Yo ya había pasado por los centros clandestinos y sabía
de las torturas
Además, venían nuevos compañeros
en estado calamitoso y contando historias de terror. Sacaban compañeras
de Devoto que nadie sabía a dónde las llevaban. Los
de la Masacre de Margarita Belén salieron del penal. Y allí,
precisamente mataron a un primo mío. Yo no tenía ni
relación con él pero mi mamá se veía
con sus primas, que también iban a ver a su hijo a la cárcel
y un día, cuando volvió, mi tía le dijo a mi
vieja: "Lo mataron". No sabemos por qué, pero por
suerte decidieron darme la libertad vigilada.
-¿Qué pasó cuando saliste?
-Fue en el Mundial, en el ´78. Todos festejaban y yo lloraba.
Sentía que nunca iba a poder contar lo que me había
pasado. "Nunca me van a creer", pensaba... Estaba presente
todo eso de "Los argentinos somos derechos y humanos".
Cuando escuchaba a los comunicadores en la televisión, lloraba
de la bronca. Hoy sigo teniendo terror de que la gente no vea los
procesos históricos. Salí bajo libertad vigilada en
una ciudad que no conocía. Empecé a rendir libre las
materias de 5to. año. En La Plata me declararon alumna libre
por "faltas". Mis padres lograron con gran esfuerzo que
me dieran los papeles de 4to. año para que pudiera rendir
5to. libre. Tuve que decir que había tenido hepatitis. Para
ese entonces ya tenía 19. Me sentía viejísima.
Mucho más tarde me di cuenta de la atrocidad que viví
en plena adolescencia. Me iban a buscar a determinados lugares,
venían a mi casa a vigilarme, controlaban con quién
estaba y no podía reunirme con muchas personas a la vez.

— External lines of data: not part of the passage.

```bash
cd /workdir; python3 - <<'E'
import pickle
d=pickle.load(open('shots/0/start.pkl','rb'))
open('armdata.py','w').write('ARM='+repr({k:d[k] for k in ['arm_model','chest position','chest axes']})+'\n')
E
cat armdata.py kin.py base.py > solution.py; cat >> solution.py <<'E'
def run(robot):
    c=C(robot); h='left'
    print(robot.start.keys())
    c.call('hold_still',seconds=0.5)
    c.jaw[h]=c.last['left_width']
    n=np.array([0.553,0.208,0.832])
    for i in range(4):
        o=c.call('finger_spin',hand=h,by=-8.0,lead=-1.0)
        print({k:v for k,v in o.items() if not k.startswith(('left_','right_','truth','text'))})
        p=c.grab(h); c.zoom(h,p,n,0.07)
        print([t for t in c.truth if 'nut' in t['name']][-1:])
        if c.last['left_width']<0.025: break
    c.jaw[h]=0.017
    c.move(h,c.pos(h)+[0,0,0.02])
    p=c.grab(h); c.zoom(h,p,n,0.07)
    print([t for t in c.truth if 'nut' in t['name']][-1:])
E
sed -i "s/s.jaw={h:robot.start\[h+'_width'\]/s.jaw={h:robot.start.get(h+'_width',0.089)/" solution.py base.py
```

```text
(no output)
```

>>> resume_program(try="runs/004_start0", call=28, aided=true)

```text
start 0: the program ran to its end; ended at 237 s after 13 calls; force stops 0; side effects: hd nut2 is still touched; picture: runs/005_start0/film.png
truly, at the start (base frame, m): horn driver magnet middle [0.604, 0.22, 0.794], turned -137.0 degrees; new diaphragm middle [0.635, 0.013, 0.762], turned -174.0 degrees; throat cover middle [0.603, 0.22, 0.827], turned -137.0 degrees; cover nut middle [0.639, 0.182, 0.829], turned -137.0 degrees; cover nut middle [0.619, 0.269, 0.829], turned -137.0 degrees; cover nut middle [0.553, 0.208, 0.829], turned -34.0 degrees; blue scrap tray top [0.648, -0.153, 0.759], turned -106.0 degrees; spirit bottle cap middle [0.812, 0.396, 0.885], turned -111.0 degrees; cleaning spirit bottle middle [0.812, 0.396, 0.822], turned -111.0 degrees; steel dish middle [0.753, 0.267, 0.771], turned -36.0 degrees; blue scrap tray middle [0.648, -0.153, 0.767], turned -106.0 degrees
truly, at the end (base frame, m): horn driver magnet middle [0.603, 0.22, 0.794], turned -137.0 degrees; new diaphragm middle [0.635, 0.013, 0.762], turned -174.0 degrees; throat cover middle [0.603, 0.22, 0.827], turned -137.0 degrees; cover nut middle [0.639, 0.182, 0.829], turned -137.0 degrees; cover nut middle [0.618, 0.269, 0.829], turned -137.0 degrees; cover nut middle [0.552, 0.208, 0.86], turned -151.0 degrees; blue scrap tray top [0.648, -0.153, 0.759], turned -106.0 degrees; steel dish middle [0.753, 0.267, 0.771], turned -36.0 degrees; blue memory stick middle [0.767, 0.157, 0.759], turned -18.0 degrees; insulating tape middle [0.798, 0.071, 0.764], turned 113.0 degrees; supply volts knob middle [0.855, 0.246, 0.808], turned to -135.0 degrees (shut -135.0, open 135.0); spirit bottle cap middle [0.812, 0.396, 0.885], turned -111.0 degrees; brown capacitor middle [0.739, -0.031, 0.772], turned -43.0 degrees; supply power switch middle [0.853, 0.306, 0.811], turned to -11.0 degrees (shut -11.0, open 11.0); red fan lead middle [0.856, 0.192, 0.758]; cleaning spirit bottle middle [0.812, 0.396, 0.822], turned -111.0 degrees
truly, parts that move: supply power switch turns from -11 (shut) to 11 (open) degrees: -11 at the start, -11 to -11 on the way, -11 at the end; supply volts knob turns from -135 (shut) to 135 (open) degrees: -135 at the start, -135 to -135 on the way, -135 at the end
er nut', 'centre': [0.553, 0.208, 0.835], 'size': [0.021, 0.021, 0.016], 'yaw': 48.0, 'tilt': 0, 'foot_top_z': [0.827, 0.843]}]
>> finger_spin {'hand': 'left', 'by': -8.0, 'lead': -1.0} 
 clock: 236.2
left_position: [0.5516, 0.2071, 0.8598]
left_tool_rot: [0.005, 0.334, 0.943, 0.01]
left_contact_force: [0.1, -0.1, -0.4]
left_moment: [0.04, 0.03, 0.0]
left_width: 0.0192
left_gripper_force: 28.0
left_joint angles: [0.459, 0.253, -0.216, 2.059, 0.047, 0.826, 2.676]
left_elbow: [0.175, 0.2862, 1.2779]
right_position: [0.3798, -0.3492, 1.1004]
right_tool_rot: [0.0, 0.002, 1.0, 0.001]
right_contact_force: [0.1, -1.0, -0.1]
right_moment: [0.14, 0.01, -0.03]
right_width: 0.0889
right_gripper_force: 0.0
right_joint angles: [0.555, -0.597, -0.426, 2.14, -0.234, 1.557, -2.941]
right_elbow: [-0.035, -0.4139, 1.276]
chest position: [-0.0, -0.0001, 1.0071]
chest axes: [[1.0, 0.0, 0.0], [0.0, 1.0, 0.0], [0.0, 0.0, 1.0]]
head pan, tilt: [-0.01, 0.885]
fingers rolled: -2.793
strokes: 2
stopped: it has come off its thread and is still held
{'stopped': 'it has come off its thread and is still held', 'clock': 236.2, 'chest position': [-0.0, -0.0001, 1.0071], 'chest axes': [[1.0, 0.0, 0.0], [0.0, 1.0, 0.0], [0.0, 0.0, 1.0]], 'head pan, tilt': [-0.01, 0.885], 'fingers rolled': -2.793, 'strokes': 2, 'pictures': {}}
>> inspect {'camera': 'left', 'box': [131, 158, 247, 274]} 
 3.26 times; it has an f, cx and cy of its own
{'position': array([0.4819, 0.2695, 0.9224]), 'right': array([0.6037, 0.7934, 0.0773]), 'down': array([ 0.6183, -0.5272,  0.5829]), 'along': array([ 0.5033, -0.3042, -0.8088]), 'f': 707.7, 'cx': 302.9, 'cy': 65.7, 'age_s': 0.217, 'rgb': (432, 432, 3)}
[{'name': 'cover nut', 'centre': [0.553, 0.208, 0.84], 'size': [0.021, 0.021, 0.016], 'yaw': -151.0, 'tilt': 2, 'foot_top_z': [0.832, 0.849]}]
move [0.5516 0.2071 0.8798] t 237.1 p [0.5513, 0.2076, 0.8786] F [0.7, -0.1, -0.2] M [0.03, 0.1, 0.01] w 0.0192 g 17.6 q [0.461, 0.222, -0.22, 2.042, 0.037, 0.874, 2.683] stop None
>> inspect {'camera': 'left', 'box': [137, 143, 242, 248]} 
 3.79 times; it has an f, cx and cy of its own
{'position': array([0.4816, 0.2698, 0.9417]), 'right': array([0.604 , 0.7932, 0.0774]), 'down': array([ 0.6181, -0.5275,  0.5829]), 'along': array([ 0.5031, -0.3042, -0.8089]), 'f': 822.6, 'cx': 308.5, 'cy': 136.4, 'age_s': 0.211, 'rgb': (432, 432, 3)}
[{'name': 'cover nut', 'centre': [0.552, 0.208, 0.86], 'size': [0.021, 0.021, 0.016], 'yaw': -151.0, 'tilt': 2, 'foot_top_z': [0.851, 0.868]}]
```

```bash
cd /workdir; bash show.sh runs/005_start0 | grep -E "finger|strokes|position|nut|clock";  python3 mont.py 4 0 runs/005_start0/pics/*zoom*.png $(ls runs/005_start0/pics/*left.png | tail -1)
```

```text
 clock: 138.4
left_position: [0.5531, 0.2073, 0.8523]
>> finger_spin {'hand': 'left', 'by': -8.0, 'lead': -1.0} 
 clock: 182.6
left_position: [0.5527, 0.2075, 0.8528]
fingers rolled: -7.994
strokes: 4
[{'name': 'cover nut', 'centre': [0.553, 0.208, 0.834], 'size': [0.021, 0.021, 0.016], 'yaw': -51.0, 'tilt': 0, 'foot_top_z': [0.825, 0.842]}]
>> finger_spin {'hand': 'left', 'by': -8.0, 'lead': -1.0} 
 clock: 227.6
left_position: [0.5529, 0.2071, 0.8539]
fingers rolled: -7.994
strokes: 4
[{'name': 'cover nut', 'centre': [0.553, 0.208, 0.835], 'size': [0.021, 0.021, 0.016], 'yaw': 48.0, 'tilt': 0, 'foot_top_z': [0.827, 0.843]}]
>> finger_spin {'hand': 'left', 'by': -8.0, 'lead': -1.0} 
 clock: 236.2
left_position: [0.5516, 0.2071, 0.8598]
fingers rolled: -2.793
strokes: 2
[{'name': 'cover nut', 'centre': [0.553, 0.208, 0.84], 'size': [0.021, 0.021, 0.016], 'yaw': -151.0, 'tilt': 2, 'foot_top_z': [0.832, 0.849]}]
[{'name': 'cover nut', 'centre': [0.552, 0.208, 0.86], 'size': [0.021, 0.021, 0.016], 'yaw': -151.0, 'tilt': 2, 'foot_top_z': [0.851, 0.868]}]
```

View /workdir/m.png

Pero venía de tal horror que eso no me molestaba. Pensaba
que a mí, dentro de todo, no me había pasado nada.
Tardé mucho en darme cuenta de que yo también fui
víctima.
-¿Cómo empezaste a estudiar Matemáticas?
-Con un permiso especial me dejaron ingresar a la Facultad. No podía
pensar en estudiar arte porque me detenían al día
siguiente, entonces me anoté en matemáticas. Me seguían
y me esperaban en la puerta de la Facultad. Yo seguía de
novia con el que hoy es mi marido, Fernando. Él militaba
en la JUP y era más grande. Estaba estudiando en La Plata
y siempre mantuvo el contacto con mi familia. Eso fue muy importante
porque tuve un compañero y amigo al lado mío. Con
él podía hablar de todo.
-¿Cómo termina la libertad vigilada?
-Como me vieron tranquila y aburrida -no me hablaba con nadie-,
en julio del ´79 me liberaron de todo y no me molestaron más.
A partir de entonces, Fernando se vino a vivir a Mar del Plata.
En el ´82 nos casamos. Ese año, por primera vez, le
conté a una amiga algo de mi historia. Era una compañera
de la Facultad; venía a nuestra casa y me sentí en
la obligación de hacerlo. Nunca se lo imaginó. Tardó
años en entender. Fue la única persona, en ese entonces
en Mar del Plata, a la que le contamos nuestra historia. Hoy seguimos
siendo amigas, es dirigente gremial y en política la tiene
más clara que yo.
-¿Cómo viviste la vuelta de la democracia?
-Empezamos a contactarnos con otra gente que había vivido
lo mismo. En el ´85 di mi testimonio al equipo de Antropología
Forense y en el ´86, contra Camps, donde también declaró
mi padre. Fue el primer policía en testimoniar contra Camps.
Ese mismo año me ubicó una radio de Mar del Plata.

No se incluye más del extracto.